Three things jump out immediately.

First, diabetes prevalence alone does not predict amputation rates. Japan and South Korea have among the lowest amputation rates in the world despite significant diabetes burdens — because organized systems of specialist foot care, early detection, and revascularization infrastructure intervene before ulcers progress to limb loss. This is the clearest possible evidence that amputation is a systems failure, not a disease inevitability.

Second, the undiagnosed fraction is the hidden accelerant. Globally, 59% of adults with diabetes are untreated. In many countries across South Asia, sub-Saharan Africa, and the Middle East, more than half of all diabetes cases remain undiagnosed. These are also the populations most likely to present late, with advanced tissue loss, when the window for limb salvage has already closed.

Third, health system financing matters. The OECD data reveals that countries with publicly financed health systems show lower amputation rates than insurance-based systems — a difference of approximately 4.5 amputations per 100,000 — even after adjusting for diabetes prevalence. Pakistan, with the highest age-standardized diabetes prevalence on Earth (31.4%) and health spending of just $138 per person with diabetes, sits at the extreme end of the composite index.

The Zoom Stack

All three maps are now cross-linked. An “Explore the Series” navigation strip at the bottom of each site connects them:

  • The ZIP Code Lottery — LA County, published evidence on amputation disparity at the neighborhood level
  • The Amputation Heat Map — US national, by congressional district, using Medicare PAD data
  • Every 20 Seconds — 130+ countries, synthesizing the IDF, GBD, Lancet, and published amputation literature

The idea is simple: the same story told at three scales. A funder looking at the global map can drill down to a US congressional district and then to a specific LA County ZIP code. A community health worker in Boyle Heights can zoom out and see that the pattern in their neighborhood is not an anomaly — it is a fractal of a worldwide crisis.

Why We Built This

We’ve spent years publishing the evidence. Stevens in Health Affairs (2014) showed the disparity. Fanaroff in JAHA (2021) sharpened it nationally. Kassavin in JAMA Surgery (2023) confirmed it at the county level. Our own JAMA review (2023) laid out the full clinical picture — 18.6 million people affected by diabetic foot ulcers each year worldwide, 80% of amputations preceded by an ulcer, five-year mortality after major amputation exceeding 70%. Our NEJM paper (2017) established that “healed” is not the right word — patients with closed wounds should be considered in remission, because recurrence rates rival cancer.

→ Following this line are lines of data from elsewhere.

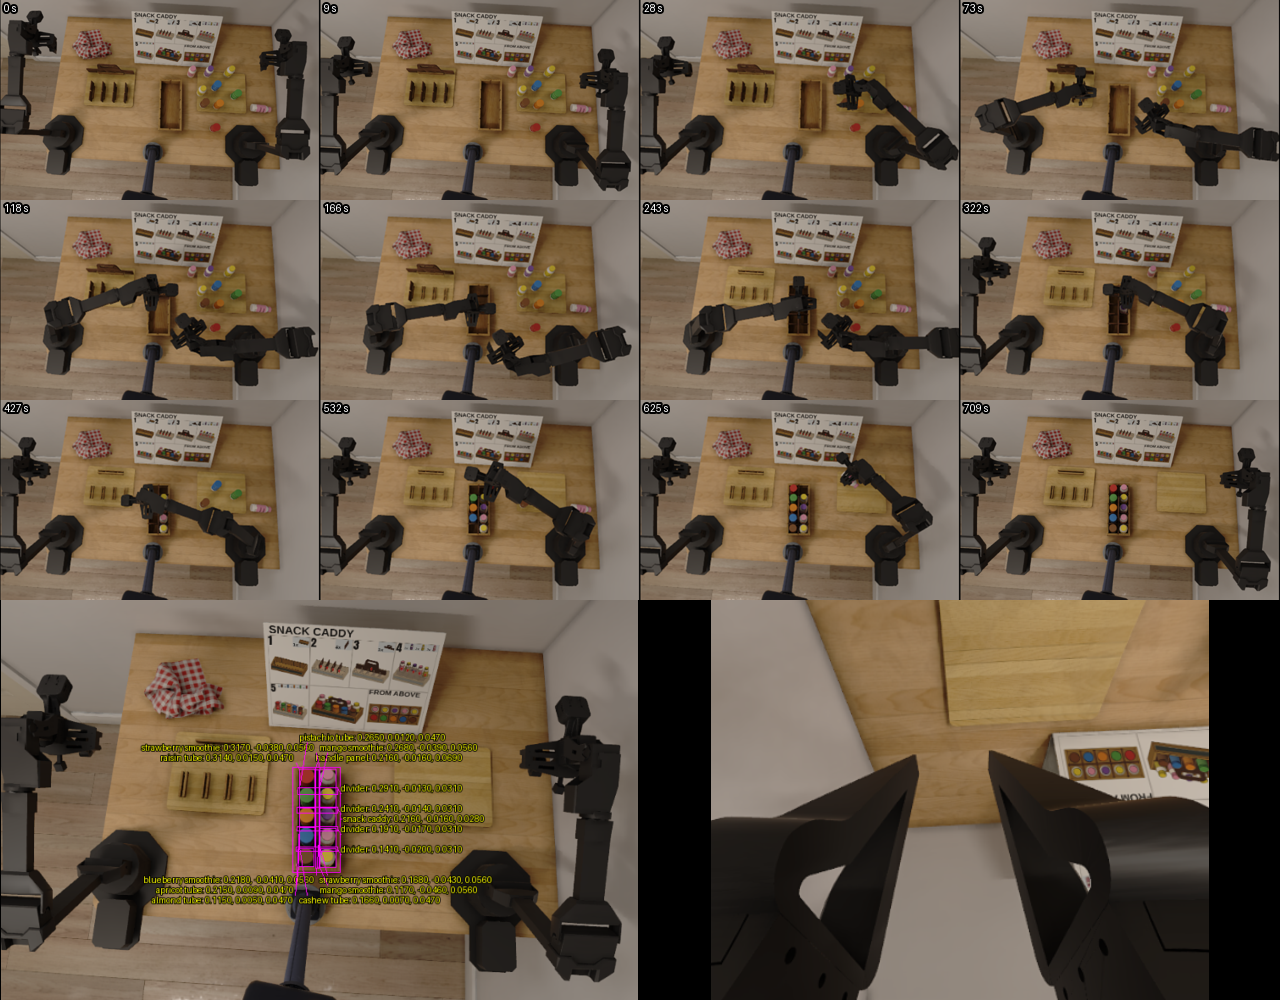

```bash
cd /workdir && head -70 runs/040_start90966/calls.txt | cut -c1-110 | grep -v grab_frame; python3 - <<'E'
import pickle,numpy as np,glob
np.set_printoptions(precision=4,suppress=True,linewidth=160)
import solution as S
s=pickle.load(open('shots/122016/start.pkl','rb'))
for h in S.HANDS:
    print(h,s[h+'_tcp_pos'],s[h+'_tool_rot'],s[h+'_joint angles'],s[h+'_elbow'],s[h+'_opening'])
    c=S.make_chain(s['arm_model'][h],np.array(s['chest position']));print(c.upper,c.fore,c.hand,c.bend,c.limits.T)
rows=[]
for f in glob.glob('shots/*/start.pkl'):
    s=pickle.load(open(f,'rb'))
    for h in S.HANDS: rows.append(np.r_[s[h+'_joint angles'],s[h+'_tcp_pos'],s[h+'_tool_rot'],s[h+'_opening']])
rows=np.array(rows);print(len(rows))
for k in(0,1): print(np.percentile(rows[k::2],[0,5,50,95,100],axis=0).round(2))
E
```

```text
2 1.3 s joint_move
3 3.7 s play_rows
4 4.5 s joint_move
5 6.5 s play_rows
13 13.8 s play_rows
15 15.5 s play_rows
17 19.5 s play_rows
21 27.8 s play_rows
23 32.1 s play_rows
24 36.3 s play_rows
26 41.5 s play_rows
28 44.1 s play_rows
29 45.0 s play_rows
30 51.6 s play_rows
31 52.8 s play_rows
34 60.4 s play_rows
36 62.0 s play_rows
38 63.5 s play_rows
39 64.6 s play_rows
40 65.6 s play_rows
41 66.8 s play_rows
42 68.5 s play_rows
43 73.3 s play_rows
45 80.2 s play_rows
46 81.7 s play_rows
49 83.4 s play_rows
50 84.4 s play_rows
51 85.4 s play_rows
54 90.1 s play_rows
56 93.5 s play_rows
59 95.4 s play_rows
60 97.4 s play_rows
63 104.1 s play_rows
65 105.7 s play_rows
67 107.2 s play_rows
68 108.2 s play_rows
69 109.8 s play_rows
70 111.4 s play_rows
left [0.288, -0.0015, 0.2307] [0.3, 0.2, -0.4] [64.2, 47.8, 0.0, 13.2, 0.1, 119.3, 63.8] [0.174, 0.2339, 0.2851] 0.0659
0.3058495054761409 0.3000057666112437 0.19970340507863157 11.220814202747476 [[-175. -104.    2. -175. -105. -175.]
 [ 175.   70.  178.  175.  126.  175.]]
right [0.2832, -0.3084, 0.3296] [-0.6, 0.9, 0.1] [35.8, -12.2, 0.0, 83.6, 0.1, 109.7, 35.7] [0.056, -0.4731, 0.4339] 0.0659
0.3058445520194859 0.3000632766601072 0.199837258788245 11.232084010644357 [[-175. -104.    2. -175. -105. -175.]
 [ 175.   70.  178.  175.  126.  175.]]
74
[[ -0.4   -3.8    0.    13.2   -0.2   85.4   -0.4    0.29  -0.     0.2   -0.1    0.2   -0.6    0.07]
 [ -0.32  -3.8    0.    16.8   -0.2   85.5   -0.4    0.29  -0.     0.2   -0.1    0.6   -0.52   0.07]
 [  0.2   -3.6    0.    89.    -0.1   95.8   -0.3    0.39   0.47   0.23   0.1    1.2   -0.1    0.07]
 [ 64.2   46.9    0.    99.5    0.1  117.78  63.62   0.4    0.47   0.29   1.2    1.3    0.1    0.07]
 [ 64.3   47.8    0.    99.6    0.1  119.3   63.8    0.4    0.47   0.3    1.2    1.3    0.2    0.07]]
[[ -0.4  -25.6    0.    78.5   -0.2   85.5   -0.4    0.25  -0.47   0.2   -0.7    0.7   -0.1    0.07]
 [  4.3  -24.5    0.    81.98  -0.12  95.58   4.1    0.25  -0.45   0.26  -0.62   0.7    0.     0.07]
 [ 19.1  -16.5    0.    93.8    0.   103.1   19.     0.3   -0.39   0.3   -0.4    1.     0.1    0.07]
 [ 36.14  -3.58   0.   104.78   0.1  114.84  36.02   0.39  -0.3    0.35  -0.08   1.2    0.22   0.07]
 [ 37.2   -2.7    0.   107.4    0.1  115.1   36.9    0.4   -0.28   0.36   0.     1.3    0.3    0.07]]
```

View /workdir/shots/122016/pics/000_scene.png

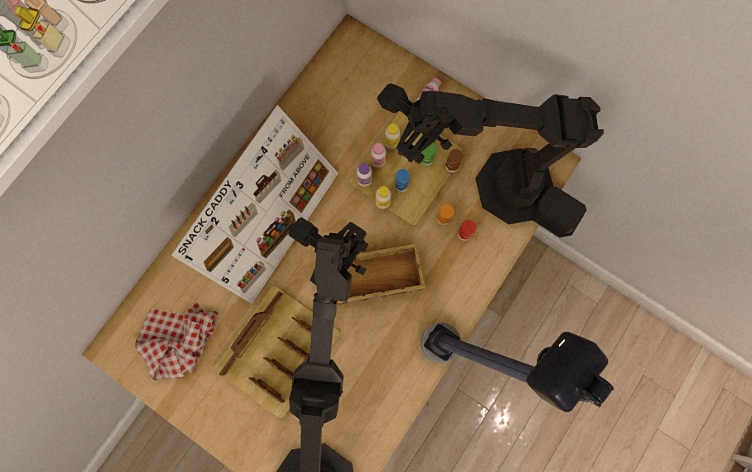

What the literature does not produce by itself is a way to hand all of that to someone who is not a vascular surgeon or an epidemiologist and have them immediately understand what is at stake. These maps are that attempt. They are designed to do their work in a single sitting — in front of a congressional staffer, a hospital CEO, or a foundation program officer.

The amputation crisis is not subtle, and it is not mysterious. It is a failure of access, systems, and political will — mapped in high resolution from ZIP code to planet.

Explore the maps. Share them with your representative. Share them with your funder. Share them with your team.

Because every 20 seconds, we’re losing another one.


Sources: NCD-RisC/WHO, Lancet 2024; IDF Diabetes Atlas 11th ed.; GBD 2021; Moxey et al., Diabet Med 2011; Hughes et al., EJVES 2020; Carinci et al., Acta Diabetol 2016; VASCUNET; Kassavin et al., JAMA Surgery 2023; Armstrong et al., JAMA 2023; Armstrong et al., NEJM 2017; Stevens et al., Health Affairs 2014; Fanaroff et al., JAHA 2021.